Key Man Insurance for Real Estate Brokers
If any business is a good candidate for Key Man Insurance, it is a Real Estate Broker. Knowing that the success of the broker’s organization is typically predicated on the success of a small group of people, every real estate broker should consider Key Man insurance to ensure the continuation of the organization in the event of the death of a key person.
Definition: Key Person Insurance is life insurance purchased by the business organization on the life of the key person or persons, with the organization listed as the beneficiary. There is an insurable interest between the organization and the key person because of the loss of revenue that is anticipated as a result of the death of the insured. A key person is defined as a person who is crucial to the operation of the business and whose absence would be detrimental to the continuation of the organization.
Why the Importance for a Real Estate Broker?
The nature of the operation of a real estate brokerage organization makes it the perfect candidate for key man insurance. Most broker operations depend on a handful of key individuals for the majority of the revenue that supports the operation. These individuals could be officers of the company, partners in a partnership, or team members who have proven to be financially valuable for the company to continue operations.
It’s not only about commissions. Many key individuals are considered irreplaceable because of their client list, industry experience, or knowledge of the real estate closing processes. Many team members are considered invaluable because of their marketing results or technology skills.
The broker only needs run reports that indicate closing percentages, listing activity, commissions paid, and marketing successes to quickly understand who the rainmakers are in the organization.
How it Works
The broker principal designates who in the organization is considered a key person and purchases a life insurance on that person, pays the periodic premiums, and is the beneficiary of the policy. If the key man dies unexpectedly, the brokerage (company) would receive the death benefit from the insurance company tax-free.
The real estate broker would then have the necessary to fund the expenses that result from the death of the key person:
- Recruiting costs for a replacement.
- Pay off debts to reduce operation costs while a replacement search is underway.
- Distribute money to investors in the operation.
- Pay severance packages if the decision is to close the office.
- If the key person has survivors with shares of ownership, the company can use the funds to buy out the those survivors’ shares and regain ownership.

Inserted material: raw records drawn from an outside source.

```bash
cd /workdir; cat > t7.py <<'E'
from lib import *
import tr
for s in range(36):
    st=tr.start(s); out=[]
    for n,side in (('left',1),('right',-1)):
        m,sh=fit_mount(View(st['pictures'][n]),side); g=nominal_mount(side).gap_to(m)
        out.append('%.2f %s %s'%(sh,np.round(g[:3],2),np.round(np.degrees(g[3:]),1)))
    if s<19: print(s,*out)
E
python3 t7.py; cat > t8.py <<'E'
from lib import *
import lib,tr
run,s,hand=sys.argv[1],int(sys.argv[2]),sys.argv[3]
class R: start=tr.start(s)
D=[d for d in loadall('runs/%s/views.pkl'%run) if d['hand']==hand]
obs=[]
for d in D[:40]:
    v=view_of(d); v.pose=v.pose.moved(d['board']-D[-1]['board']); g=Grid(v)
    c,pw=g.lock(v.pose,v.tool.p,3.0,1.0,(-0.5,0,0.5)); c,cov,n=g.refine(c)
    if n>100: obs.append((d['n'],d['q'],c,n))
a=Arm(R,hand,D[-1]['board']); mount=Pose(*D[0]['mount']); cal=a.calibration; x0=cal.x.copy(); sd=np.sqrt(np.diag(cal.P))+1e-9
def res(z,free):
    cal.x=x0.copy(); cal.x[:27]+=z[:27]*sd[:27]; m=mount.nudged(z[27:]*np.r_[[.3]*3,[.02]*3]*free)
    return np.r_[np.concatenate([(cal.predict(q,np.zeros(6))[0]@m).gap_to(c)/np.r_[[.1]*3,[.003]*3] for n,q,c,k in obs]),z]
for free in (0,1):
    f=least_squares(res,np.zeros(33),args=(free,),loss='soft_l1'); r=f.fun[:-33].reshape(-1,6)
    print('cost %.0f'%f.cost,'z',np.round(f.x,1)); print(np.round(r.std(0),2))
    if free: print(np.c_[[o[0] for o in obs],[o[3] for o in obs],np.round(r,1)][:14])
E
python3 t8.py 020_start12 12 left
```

Which Type of Insurance Should be Used
The most affordable life insurance product to fund your key man insurance plan is Term Life insurance. Since term insurance provides temporary coverage for up to thirty years and the product has a very low mortality rate, this insurance is much more affordable than permanent insurance, such as Whole Life or Universal Life. Other key benefits that make term insurance a preferable product are:
- Most carriers offer policies for up to thirty years.
- Many carriers offer a “return of premium” rider that allows the insurance carrier to return all premiums paid on the policy to the broker if the key person outlives the policy term. The broker could use some or all of this “lump-sum” returned premium as a retirement gift for the loyal key person or as a signing bonus for the retiree’s replacement. The money belongs to the broker and can be used in any way they choose.
- Some carriers offer an “accelerated death benefit” rider. This rider allows the insured to receive a large percentage of the death benefit if diagnosed with a terminal illness.
How Much Key Man Insurance Should I Buy?
The amount of insurance you purchase for a key person should be predicated on the risk involved. The risk is determined by calculating the costs that are likely to be incurred by the loss of the key person. These costs will be related to loss of revenue, loss of clients, loss of pending sales, and many other ways the organization would be affected by an untimely death of the key person.
Most experienced insurance professionals have substantial key person knowledge for the real estate industry and can help the broker principal establish an amount sufficient to cover the anticipated costs of losing a key person in the organization.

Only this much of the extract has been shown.